Este lamentable panorama no es más que la prueba fehaciente de que los poderes públicos no han tenido la audacia de abordar las grandes cuestiones pendientes para la generalidad de los funcionarios; prefiriendo satisfacer las apetencias insolidarias de los grupos más influyentes a costa de marginar las legítimas aspiraciones de la mayoría.
Verdaderas dimensiones del problema
A los hombres del PSOE les acecha el riesgo muy próximo e inmediato de que su pretendida reforma. administrativa sólo toque la fachada, sin penetrar en las interioridades y amplias avenidas de la Administración. Quiero decir que, por ejemplo, no hasta con instaurar un régimen severo de horarios ni con aplicar un estricto régimen de incompatibilidades que, a lo mejor, sólo se aplica a los funcionarios medios e inferiores, mientras que, como ha ocurrido en ocasiones precedentes, los altos funcionarios seguían compatibilizando lo divino y lo humano.
Estas y otras medidas son necesarias, pero van a resultar absolutamente insuficientes, ya que de lo que se trata, y ahí radica el fondo de la cuestión, es de organizar el trabajo, de incentivar a los funcionarios, de implicarles responsable mente en las tareas, de repartir los efectivos con cabeza y sin fáciles demagogias, de dignificar el ejercicio de las actividades públicas, de conseguir una adecuada productividad, de clarificar organigramas, de sanear los espacios administrativos de todo lo que suene a desidia, corrupción o incompetencia.
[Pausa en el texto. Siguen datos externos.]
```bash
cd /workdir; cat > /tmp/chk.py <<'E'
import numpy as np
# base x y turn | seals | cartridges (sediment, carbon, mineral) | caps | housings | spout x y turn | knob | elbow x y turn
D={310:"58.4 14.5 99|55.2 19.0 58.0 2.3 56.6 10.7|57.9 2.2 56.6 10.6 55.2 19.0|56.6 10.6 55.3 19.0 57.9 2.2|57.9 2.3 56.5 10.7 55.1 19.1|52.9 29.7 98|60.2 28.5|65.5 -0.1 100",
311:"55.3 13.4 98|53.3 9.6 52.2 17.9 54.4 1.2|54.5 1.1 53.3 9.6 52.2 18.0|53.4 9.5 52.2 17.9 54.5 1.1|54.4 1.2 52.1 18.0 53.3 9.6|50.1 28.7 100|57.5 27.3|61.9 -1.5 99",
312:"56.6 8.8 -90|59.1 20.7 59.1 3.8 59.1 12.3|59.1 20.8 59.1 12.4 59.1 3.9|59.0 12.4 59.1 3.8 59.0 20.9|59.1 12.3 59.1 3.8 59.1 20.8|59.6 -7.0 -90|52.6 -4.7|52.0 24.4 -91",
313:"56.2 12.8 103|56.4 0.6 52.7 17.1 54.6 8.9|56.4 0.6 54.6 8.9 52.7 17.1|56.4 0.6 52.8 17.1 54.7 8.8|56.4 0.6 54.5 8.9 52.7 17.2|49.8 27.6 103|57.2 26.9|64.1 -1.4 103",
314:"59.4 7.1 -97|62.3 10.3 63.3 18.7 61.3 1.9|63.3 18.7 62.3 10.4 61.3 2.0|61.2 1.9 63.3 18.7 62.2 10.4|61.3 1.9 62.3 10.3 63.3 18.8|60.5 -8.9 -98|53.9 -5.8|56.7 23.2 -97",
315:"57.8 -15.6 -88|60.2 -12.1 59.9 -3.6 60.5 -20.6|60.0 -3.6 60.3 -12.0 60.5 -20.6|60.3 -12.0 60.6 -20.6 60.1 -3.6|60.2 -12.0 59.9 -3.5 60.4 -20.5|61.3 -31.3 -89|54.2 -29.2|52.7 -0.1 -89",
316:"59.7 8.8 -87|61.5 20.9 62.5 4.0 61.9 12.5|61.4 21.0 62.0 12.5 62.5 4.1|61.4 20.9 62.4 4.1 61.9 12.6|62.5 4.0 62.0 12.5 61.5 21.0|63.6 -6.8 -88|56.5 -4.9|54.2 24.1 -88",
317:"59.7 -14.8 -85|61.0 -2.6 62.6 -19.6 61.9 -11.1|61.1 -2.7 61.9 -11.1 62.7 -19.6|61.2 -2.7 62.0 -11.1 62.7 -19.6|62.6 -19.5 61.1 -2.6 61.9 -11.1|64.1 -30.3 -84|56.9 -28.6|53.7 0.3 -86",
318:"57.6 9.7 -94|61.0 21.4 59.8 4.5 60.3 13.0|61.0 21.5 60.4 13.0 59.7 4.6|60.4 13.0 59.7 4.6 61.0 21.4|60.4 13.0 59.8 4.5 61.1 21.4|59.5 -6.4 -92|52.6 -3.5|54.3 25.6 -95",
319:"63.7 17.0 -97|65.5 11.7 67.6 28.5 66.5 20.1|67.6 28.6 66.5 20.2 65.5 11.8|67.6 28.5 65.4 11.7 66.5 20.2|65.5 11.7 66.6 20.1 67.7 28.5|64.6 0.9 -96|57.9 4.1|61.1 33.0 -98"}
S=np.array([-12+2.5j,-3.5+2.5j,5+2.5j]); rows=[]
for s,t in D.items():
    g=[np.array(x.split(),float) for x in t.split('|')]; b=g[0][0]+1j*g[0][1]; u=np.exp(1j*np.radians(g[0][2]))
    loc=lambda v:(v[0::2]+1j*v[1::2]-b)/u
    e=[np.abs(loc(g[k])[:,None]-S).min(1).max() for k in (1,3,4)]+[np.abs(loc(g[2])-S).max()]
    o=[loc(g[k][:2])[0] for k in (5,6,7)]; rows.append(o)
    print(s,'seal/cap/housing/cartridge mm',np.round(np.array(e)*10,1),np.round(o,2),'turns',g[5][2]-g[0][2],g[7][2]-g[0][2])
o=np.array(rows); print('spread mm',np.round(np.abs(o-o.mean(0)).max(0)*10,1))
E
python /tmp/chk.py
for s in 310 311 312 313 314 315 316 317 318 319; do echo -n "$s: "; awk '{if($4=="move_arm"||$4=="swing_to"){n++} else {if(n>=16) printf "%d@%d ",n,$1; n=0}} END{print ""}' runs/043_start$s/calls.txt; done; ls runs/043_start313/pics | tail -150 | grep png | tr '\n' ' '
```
Tales son las auténticas dimensiones del problema que, por tanto, no se solucionará con el artificio de unas medidas halagadoras, tal vez, para la opinión pública, pero impropias para desmontar las imperfecciones existentes.
El impulso de los políticos
A mí me pareció siempre que la Administración y la función pública no han actuado estos últimos años como debieran por la sencilla razón de que falló el resorte más decisivo: el propio Gobierno, o sea los políticos. Quiero significar que no es posible, aquí ni en ningún sitio, que el dispositivo administrativo-burocrático funcione correctamente si quien ha de impulsarlo, dirigirlo y controlarlo, las instancias políticas, se resienten en su contextura y no están en condiciones de marcar el rumbo que ha de seguirse. El PSOE, que llegó eufórico al poder, no debe olvidar esta verdad tan simple como trascendente: para que la Administración marche al compás que requieren las circunstancias, para que la función pública sea un factor de dinamismo social, el poder político debe saber jugar su protagonismo y presentarse como el primer factor de impulsión. En caso contrarío, por bellas medidas que se dibujen en las campañas electorales, el camino de la reforma administrativa seguirá una vez más sin andarse, y por todos los ambientes de la sociedad española se extenderán la desilusión, la impotencia y la frustración.